Потом, когда уже приговорят, поставят точки над несмываемой куриной пачкотней в больничной карте, тогда уже личность больного либо рыхлеет, истончается от вымывания водой покорности и равнодушия, либо живет уже до самого конца неистовой верой в исцеление, цепляется неразжимаемой хваткой за все подряд: за золотые, высшей пробы, хирургические руки, за чудотворную икону, сочащуюся миррой, за ледяную иордань, за склянку с семенем марала… все шарит, шарит скрюченными пальцами во мраке, пока от самой телесности не остается ничего.
Отец не заглотил крючка с жирной наживкой операции, митомицина, надежды дожить до испытания нового агента; бессмысленному этому, бессильно-конвульсивному цеплянию за локти призраков он предпочел естественный процесс, без костылей, без сладких успокоительных пилюль — он выбрал жизнь, ту, что осталась. Вне всякого сомнения, он был в своем поступке, вот в этом инстинктивном движении гораздо ближе к зверю, бросающему стаю и уходящему в самую глубь чащобы умирать, нежели к человеку… и это было страшно, и в этом было — пробивалось сквозь белый шум отчаяния, задавленно-утробное вытье — спокойное и строгое достоинство.
Вернулся в институт преподавать и оперировать, давать концерты при большом стечении студентов, которые не отрывали глаз от твердых, точных рук снедаемого раком еще не старика.
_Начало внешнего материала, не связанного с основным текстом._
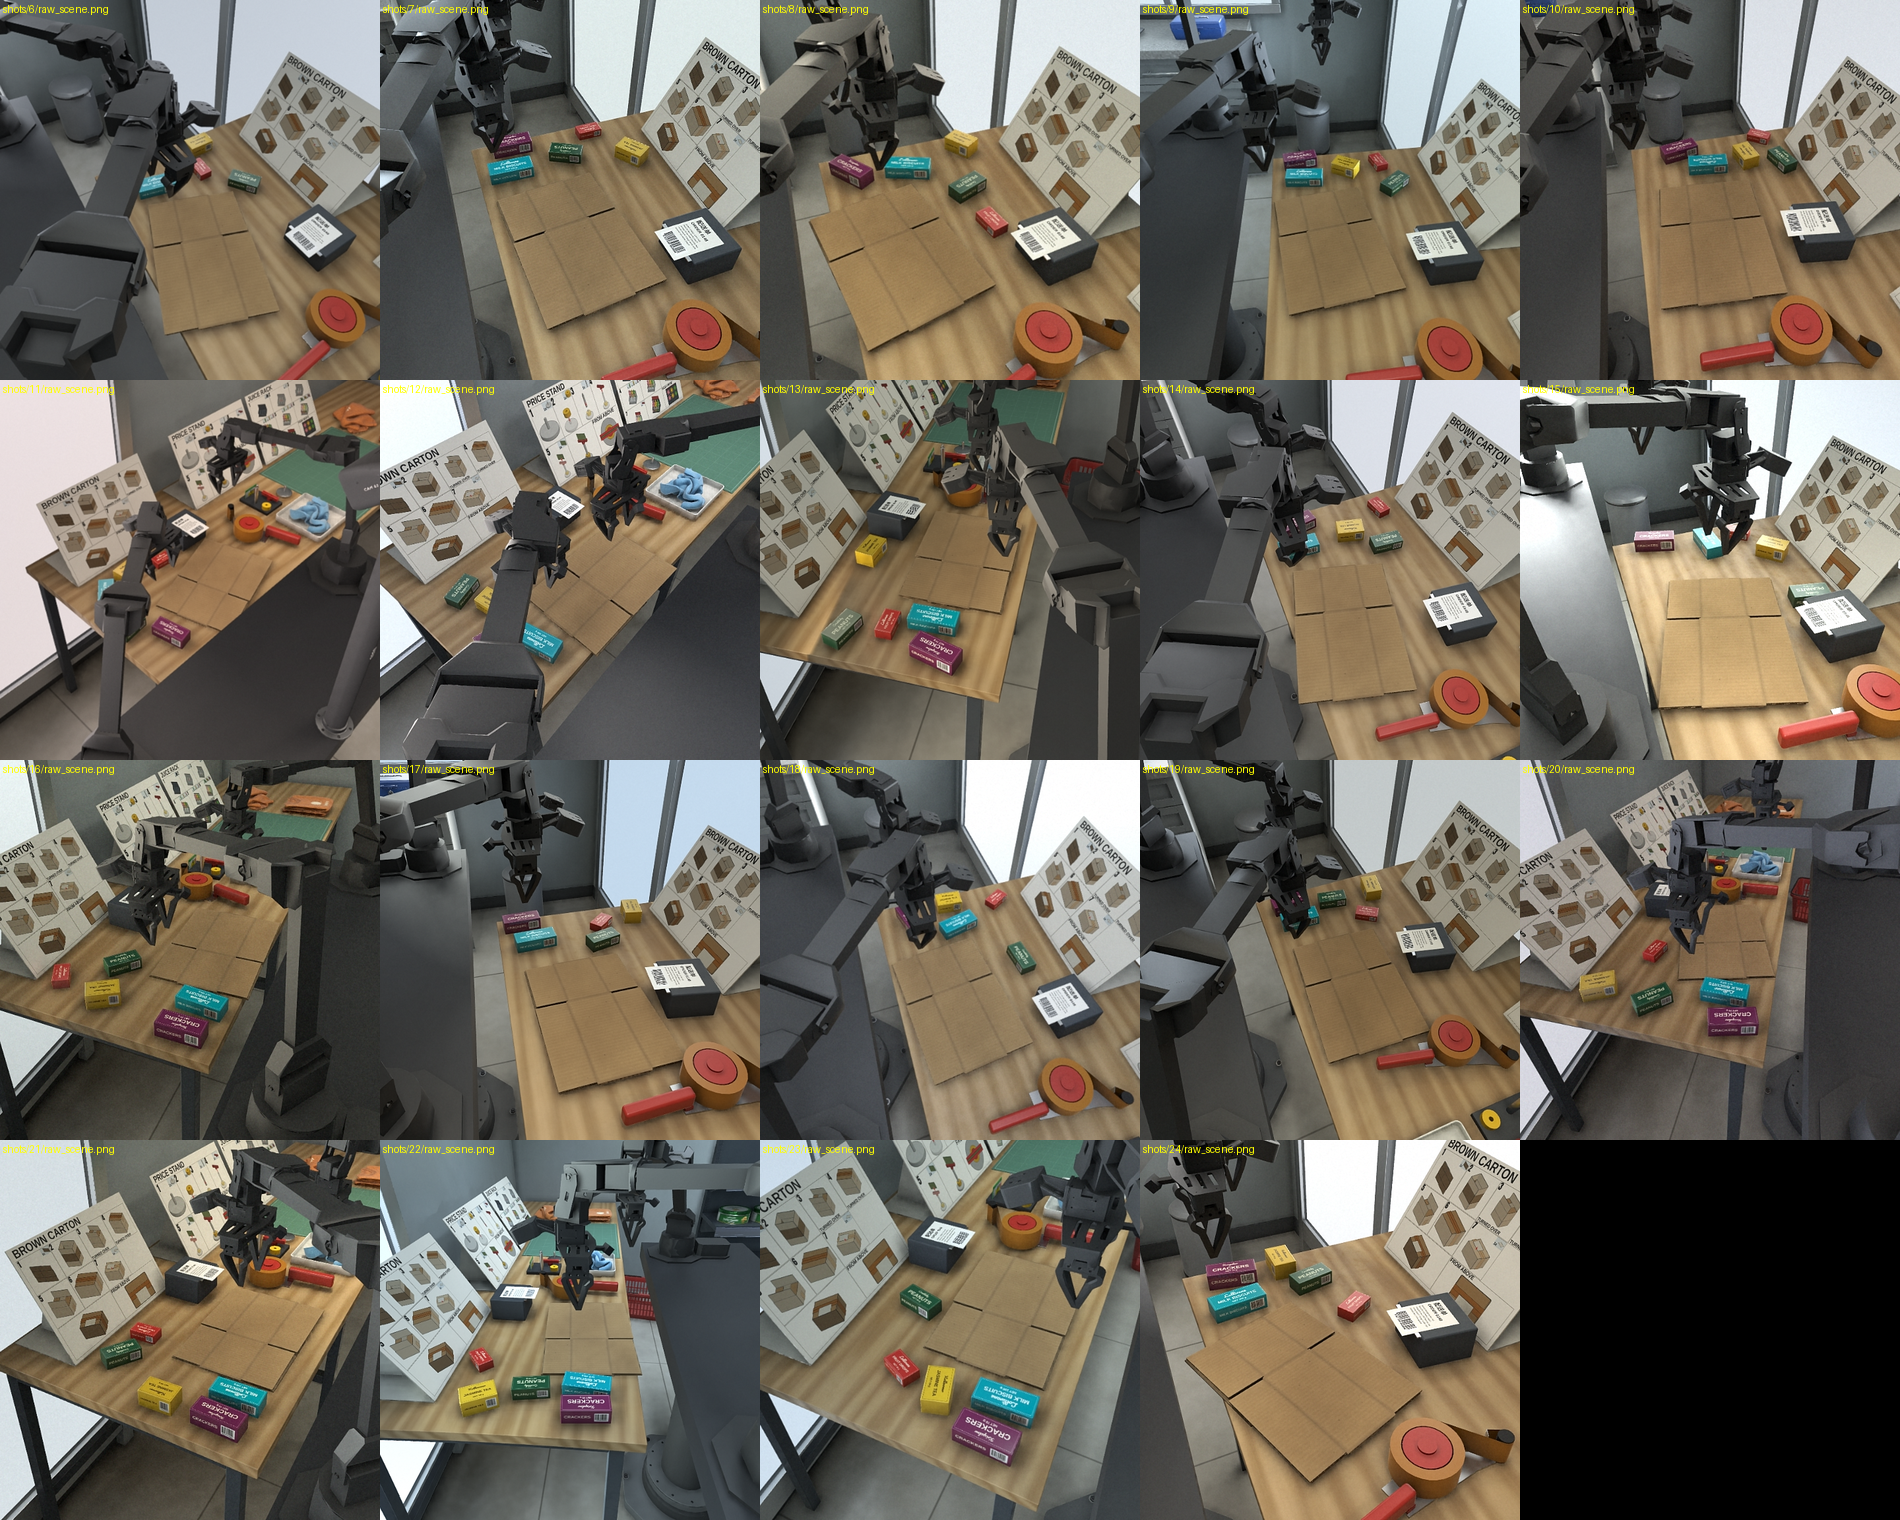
И это продолжалось декабрь, январь, февраль… — не поддающееся пониманию, нереальное: что не отдал отец болезни ни пылинки своего обыкновенного могущества, не изменил режима, ритма, образа, ничтожной долькой не отступился от лица — будто зажал в кулак весь рак, весь страх, сдавив с такой силой, что панцирь люто-жирого лишь жалко хрустнул в сведенных намертво тисках.
Будто прошло само, будто и не было в помине — семейная их жизнь опять вращаться стала вокруг того же несгибаемого стержня; отец опять воссел крепко и прямо во главе стола, и жесткий взгляд его вновь сделался будто причиной появления и снежной скатерти, и золотого меда, и жирного куска говядины в дымящейся супнице, и всех тяжеловесных, прочных, похожих на отца вещей, стоявших в доме непоколебимо и работавших исправно.